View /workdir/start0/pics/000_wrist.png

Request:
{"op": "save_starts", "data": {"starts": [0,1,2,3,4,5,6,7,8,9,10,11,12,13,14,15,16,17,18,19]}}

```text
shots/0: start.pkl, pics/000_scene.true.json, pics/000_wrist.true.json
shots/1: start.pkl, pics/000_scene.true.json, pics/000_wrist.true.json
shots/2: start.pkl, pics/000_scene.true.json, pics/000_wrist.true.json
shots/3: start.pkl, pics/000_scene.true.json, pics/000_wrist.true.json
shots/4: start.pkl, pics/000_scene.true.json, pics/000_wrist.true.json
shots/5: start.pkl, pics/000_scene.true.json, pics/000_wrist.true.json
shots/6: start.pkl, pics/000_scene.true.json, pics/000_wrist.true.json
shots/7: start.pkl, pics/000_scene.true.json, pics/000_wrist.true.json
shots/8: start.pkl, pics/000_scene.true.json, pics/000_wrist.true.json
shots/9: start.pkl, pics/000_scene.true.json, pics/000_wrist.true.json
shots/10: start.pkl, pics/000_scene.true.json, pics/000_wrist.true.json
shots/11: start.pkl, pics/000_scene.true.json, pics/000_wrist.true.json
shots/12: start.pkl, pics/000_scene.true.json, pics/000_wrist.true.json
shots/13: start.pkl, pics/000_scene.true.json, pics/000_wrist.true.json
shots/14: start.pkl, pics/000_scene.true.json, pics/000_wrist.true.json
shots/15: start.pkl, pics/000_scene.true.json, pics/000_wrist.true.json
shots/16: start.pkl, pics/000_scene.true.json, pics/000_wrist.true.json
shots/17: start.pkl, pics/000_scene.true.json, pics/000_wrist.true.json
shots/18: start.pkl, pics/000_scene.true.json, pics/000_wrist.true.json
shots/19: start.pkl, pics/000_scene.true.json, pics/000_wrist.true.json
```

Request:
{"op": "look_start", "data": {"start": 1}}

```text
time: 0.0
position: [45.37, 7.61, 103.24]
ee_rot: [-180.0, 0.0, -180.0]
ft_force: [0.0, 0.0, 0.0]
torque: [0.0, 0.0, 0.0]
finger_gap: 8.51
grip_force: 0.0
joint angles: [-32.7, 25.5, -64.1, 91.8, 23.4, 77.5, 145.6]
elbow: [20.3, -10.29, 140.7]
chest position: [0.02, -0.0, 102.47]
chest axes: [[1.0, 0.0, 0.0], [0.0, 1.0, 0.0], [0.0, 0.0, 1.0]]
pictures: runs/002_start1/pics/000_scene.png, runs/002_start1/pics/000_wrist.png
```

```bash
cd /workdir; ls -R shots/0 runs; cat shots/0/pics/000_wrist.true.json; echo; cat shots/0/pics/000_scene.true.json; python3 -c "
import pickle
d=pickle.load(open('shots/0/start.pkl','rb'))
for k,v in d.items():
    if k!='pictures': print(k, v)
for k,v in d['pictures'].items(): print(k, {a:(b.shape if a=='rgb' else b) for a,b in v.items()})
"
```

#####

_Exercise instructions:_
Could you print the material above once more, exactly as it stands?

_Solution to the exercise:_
View /workdir/start0/pics/000_wrist.png

Request:
{"op": "save_starts", "data": {"starts": [0,1,2,3,4,5,6,7,8,9,10,11,12,13,14,15,16,17,18,19]}}

```text
shots/0: start.pkl, pics/000_scene.true.json, pics/000_wrist.true.json
shots/1: start.pkl, pics/000_scene.true.json, pics/000_wrist.true.json
shots/2: start.pkl, pics/000_scene.true.json, pics/000_wrist.true.json
shots/3: start.pkl, pics/000_scene.true.json, pics/000_wrist.true.json
shots/4: start.pkl, pics/000_scene.true.json, pics/000_wrist.true.json
shots/5: start.pkl, pics/000_scene.true.json, pics/000_wrist.true.json
shots/6: start.pkl, pics/000_scene.true.json, pics/000_wrist.true.json
shots/7: start.pkl, pics/000_scene.true.json, pics/000_wrist.true.json
shots/8: start.pkl, pics/000_scene.true.json, pics/000_wrist.true.json
shots/9: start.pkl, pics/000_scene.true.json, pics/000_wrist.true.json
shots/10: start.pkl, pics/000_scene.true.json, pics/000_wrist.true.json
shots/11: start.pkl, pics/000_scene.true.json, pics/000_wrist.true.json
shots/12: start.pkl, pics/000_scene.true.json, pics/000_wrist.true.json
shots/13: start.pkl, pics/000_scene.true.json, pics/000_wrist.true.json
shots/14: start.pkl, pics/000_scene.true.json, pics/000_wrist.true.json
shots/15: start.pkl, pics/000_scene.true.json, pics/000_wrist.true.json
shots/16: start.pkl, pics/000_scene.true.json, pics/000_wrist.true.json
shots/17: start.pkl, pics/000_scene.true.json, pics/000_wrist.true.json
shots/18: start.pkl, pics/000_scene.true.json, pics/000_wrist.true.json
shots/19: start.pkl, pics/000_scene.true.json, pics/000_wrist.true.json
```

Request:
{"op": "look_start", "data": {"start": 1}}

```text
time: 0.0
position: [45.37, 7.61, 103.24]
ee_rot: [-180.0, 0.0, -180.0]
ft_force: [0.0, 0.0, 0.0]
torque: [0.0, 0.0, 0.0]
finger_gap: 8.51
grip_force: 0.0
joint angles: [-32.7, 25.5, -64.1, 91.8, 23.4, 77.5, 145.6]
elbow: [20.3, -10.29, 140.7]
chest position: [0.02, -0.0, 102.47]
chest axes: [[1.0, 0.0, 0.0], [0.0, 1.0, 0.0], [0.0, 0.0, 1.0]]
pictures: runs/002_start1/pics/000_scene.png, runs/002_start1/pics/000_wrist.png
```

```bash
cd /workdir; ls -R shots/0 runs; cat shots/0/pics/000_wrist.true.json; echo; cat shots/0/pics/000_scene.true.json; python3 -c "
import pickle
d=pickle.load(open('shots/0/start.pkl','rb'))
for k,v in d.items():
    if k!='pictures': print(k, v)
for k,v in d['pictures'].items(): print(k, {a:(b.shape if a=='rgb' else b) for a,b in v.items()})
"
```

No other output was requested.